How GPS Was Designed to Work

GPS was designed to work outdoors. The signal from the GPS satellites is extremely weak, and the satellites are far away. The total radiated power from each satellite is just 27W, about the same power from a dim lightbulb. The satellites are more than 20,000-km high (about 55 times higher than the space shuttle flies). When the signal reaches the GPS receiver on the Earth, the received signal power is about 100 attowatts; “atto” means 10–18, and it is not a commonly used prefix. We typically express such low powers in terms of decibels. But it is useful to mention the attowatt just this once, to get a feel for how weak the received GPS signal really is. The received signal power is 100 attowatts when the receiver is outdoors; when the receiver moves indoors, the signals rapidly get weaker, by 10–100 times in a house, and by 100–1,000 times or more in a large building. However, it is not just indoors where electronic tracking devices has signal problems; the weak signal is a problem outdoors, too, and standard GPS receivers have trouble acquiring satellites with even the slightest interference or blockage (from buildings, trees, or even the roof of a car).

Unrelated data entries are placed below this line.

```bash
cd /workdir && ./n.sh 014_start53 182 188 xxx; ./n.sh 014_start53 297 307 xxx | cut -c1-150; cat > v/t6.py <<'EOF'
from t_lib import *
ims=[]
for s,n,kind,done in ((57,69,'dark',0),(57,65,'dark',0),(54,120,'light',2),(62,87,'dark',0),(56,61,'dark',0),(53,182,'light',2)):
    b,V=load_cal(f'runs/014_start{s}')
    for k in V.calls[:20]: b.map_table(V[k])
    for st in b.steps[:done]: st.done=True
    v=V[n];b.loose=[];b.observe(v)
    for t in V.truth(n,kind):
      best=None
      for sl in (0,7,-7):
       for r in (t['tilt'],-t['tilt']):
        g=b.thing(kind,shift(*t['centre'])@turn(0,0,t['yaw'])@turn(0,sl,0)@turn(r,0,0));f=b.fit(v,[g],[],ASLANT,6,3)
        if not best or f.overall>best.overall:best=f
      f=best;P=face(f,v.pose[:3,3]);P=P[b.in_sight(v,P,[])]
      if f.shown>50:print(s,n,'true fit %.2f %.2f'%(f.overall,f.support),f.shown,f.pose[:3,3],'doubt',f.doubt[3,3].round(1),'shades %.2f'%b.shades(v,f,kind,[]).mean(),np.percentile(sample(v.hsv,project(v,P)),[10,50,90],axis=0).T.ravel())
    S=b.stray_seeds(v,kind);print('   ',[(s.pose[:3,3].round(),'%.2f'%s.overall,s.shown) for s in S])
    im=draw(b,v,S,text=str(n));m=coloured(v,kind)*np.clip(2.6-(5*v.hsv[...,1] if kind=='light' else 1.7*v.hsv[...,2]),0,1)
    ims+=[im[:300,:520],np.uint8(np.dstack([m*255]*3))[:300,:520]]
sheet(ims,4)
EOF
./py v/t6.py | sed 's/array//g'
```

GPS was also designed for periods of continuous operation following a relatively slow startup sequence. The startup of a standard GPS receiver typically includes several seconds to acquire the signal, then 30s to decode required satellite data, for a total time to first fix of approximately 1 min. Thereafter, the typical receiver can compute a new position every second. The required satellite data is known as ephemeris data, and it describes the satellite orbits and clocks. So, as you may have explained to lay people, GPS satellites do not track you, you track them. GPS signals are noticeably stronger than signals in houses made of brick or stone. (A drywall panel is made of a paper liner wrapped around an inner core made primarily from gypsum plaster.)

·  In houses made mostly made of wood and drywall (such as the typical Californian house), GPS signals are noticeably stronger than signals in houses made of brick or stone. (A drywall panel is made of a paper liner wrapped around an inner core made primarily from gypsum plaster.)

·  In office buildings, a one-wall rule applies. If you are within one wall of the outside, there are probably several satellites detectable above –160 dBm, but the signals drop off dramatically as soon as you move within two or more walls.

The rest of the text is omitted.